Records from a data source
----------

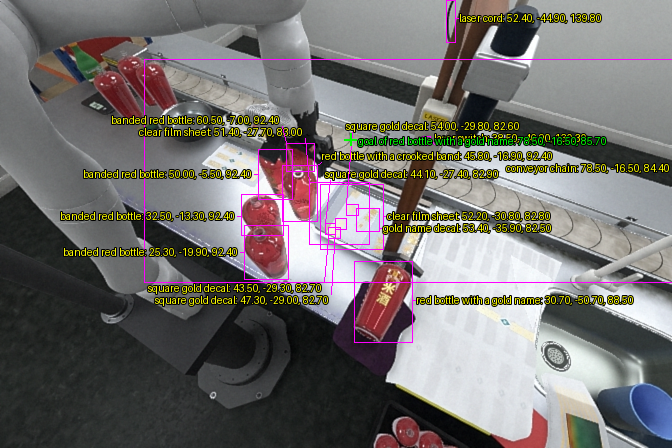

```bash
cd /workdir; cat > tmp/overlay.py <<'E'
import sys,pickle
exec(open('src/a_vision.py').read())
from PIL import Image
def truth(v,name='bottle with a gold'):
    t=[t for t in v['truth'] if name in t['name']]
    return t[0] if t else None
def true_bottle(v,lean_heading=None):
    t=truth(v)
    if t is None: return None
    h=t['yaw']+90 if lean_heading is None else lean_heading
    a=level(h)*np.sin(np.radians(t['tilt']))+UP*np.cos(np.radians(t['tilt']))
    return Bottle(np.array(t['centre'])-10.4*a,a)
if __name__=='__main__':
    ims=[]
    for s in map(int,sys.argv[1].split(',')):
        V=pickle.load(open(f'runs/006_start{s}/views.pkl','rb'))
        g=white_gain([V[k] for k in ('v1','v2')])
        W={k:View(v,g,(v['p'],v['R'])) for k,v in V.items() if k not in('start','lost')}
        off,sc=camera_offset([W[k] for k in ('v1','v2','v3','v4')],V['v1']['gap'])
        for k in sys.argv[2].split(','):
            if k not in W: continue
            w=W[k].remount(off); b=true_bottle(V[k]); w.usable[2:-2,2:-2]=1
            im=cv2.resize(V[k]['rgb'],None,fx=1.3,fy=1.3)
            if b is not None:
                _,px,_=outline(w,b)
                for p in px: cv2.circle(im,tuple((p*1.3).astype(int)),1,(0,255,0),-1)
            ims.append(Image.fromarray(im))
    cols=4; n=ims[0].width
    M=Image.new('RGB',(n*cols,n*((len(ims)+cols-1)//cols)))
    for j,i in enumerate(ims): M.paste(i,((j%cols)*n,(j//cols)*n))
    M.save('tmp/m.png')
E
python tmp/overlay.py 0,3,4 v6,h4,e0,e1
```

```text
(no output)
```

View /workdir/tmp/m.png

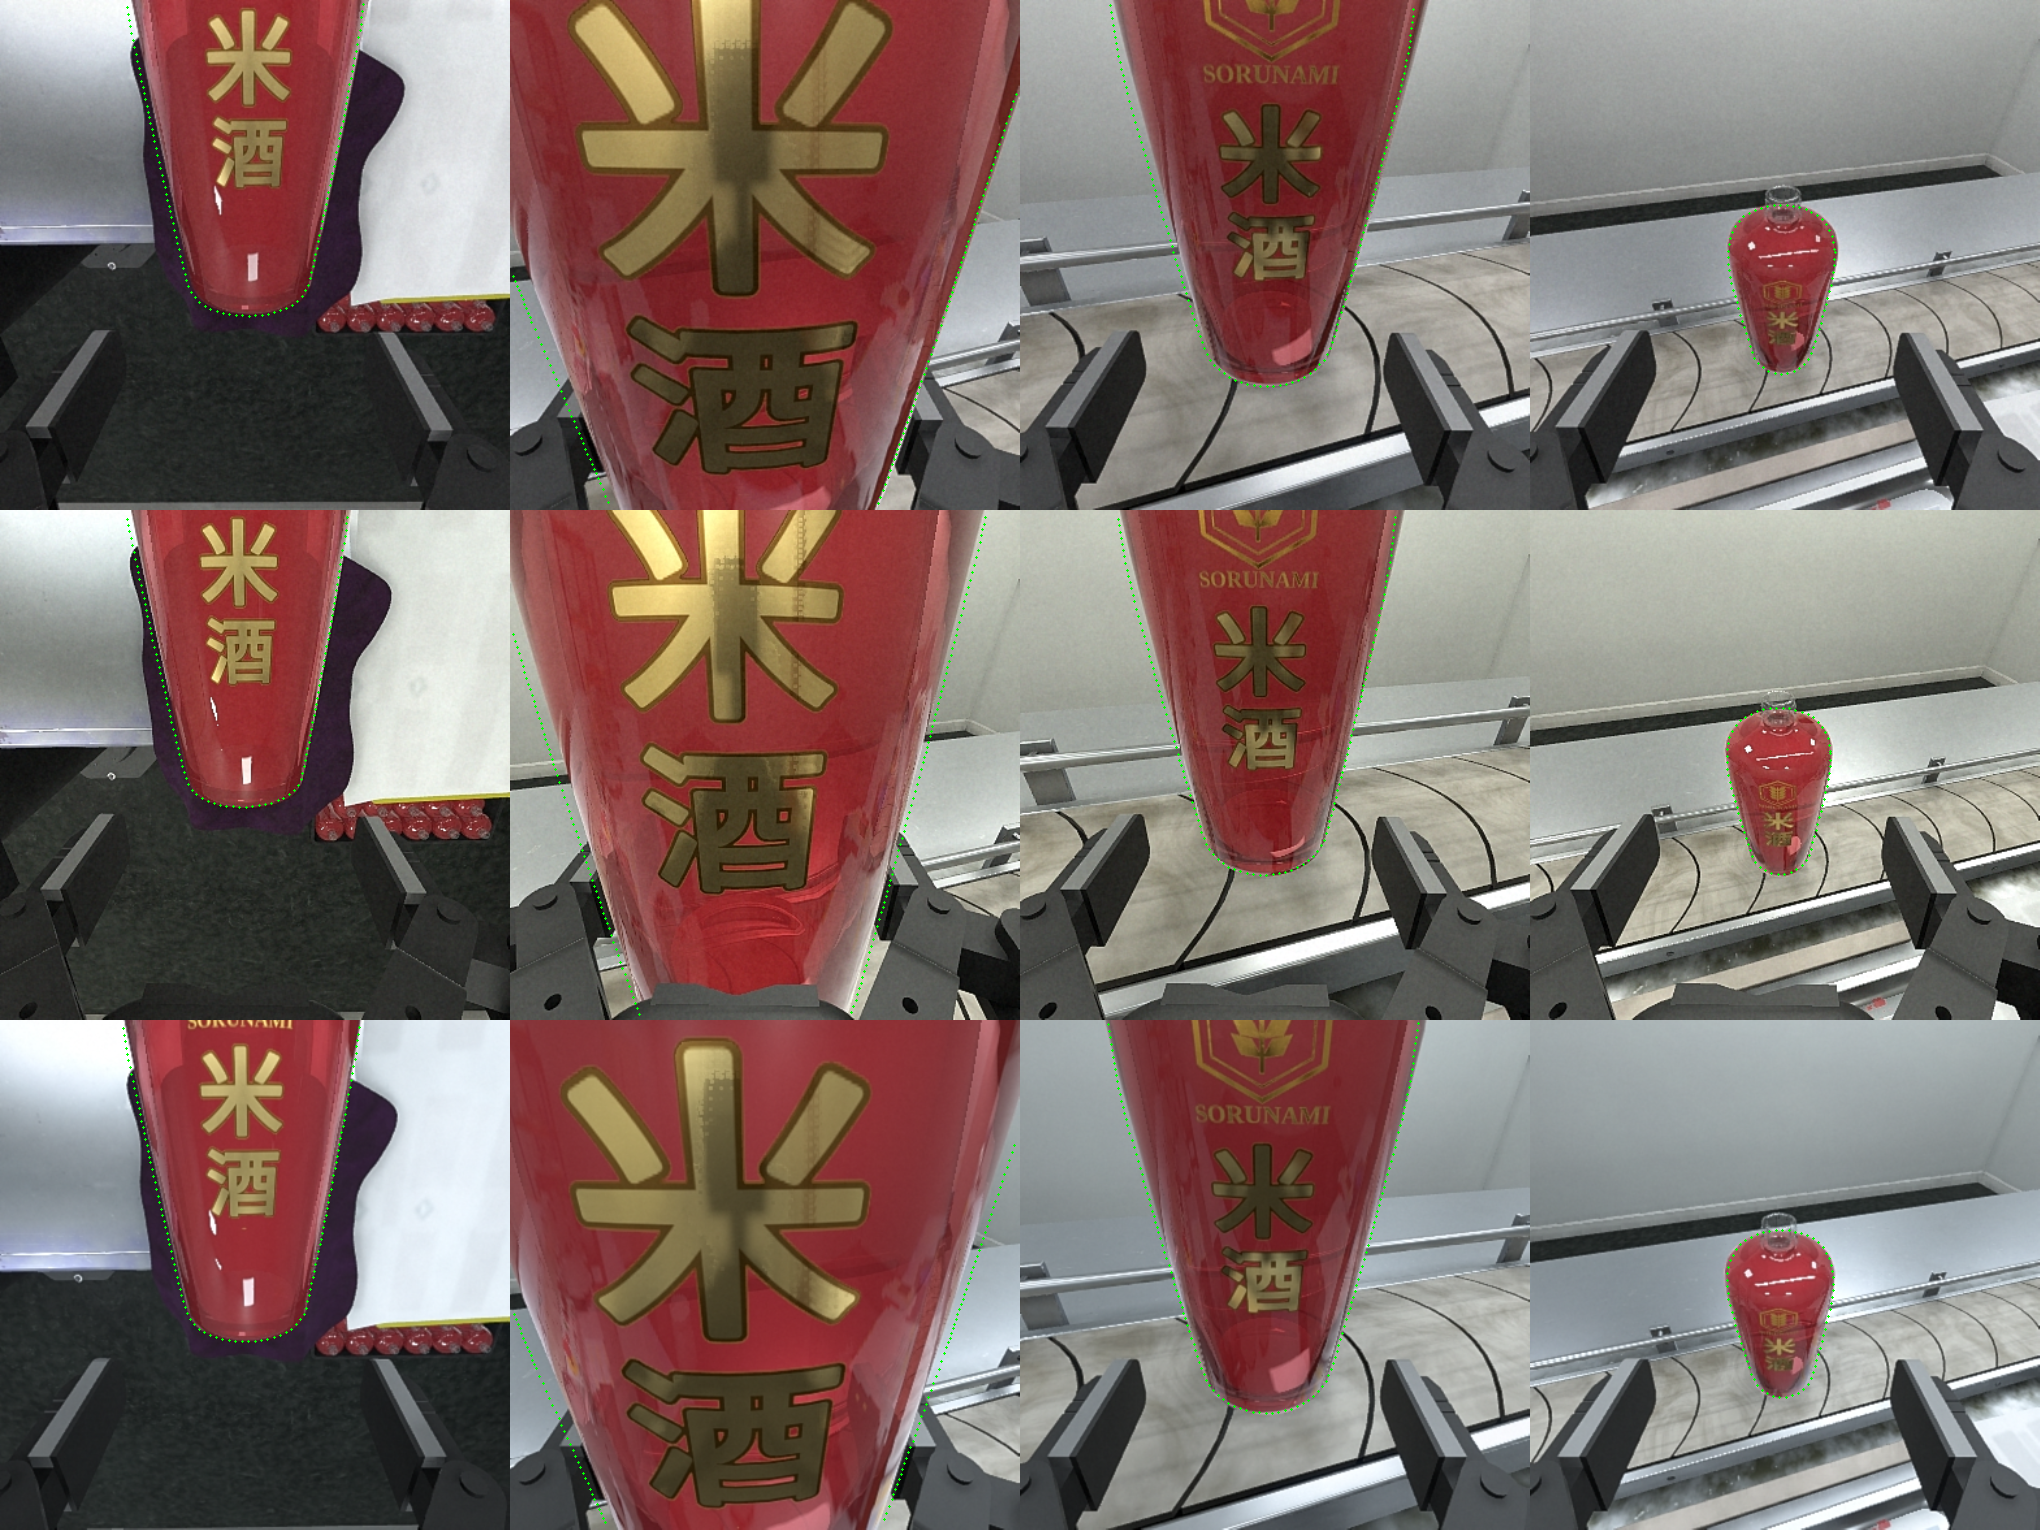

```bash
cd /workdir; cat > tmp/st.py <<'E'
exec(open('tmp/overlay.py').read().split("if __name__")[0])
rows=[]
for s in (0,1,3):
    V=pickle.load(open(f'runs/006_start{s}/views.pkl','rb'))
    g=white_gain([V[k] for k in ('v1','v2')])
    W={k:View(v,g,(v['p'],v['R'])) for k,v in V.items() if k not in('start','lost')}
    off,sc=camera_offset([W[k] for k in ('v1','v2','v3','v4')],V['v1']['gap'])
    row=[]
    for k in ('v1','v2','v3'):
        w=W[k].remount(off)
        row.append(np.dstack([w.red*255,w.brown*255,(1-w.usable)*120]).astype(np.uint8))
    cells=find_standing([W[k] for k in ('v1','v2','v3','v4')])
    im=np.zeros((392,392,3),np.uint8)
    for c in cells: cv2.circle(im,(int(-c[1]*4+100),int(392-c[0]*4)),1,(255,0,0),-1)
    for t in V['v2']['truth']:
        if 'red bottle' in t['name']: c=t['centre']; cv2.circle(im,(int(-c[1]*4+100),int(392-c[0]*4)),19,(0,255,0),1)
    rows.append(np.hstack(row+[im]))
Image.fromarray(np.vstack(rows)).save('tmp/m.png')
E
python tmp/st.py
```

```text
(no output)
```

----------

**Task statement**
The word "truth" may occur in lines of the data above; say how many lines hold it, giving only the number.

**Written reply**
4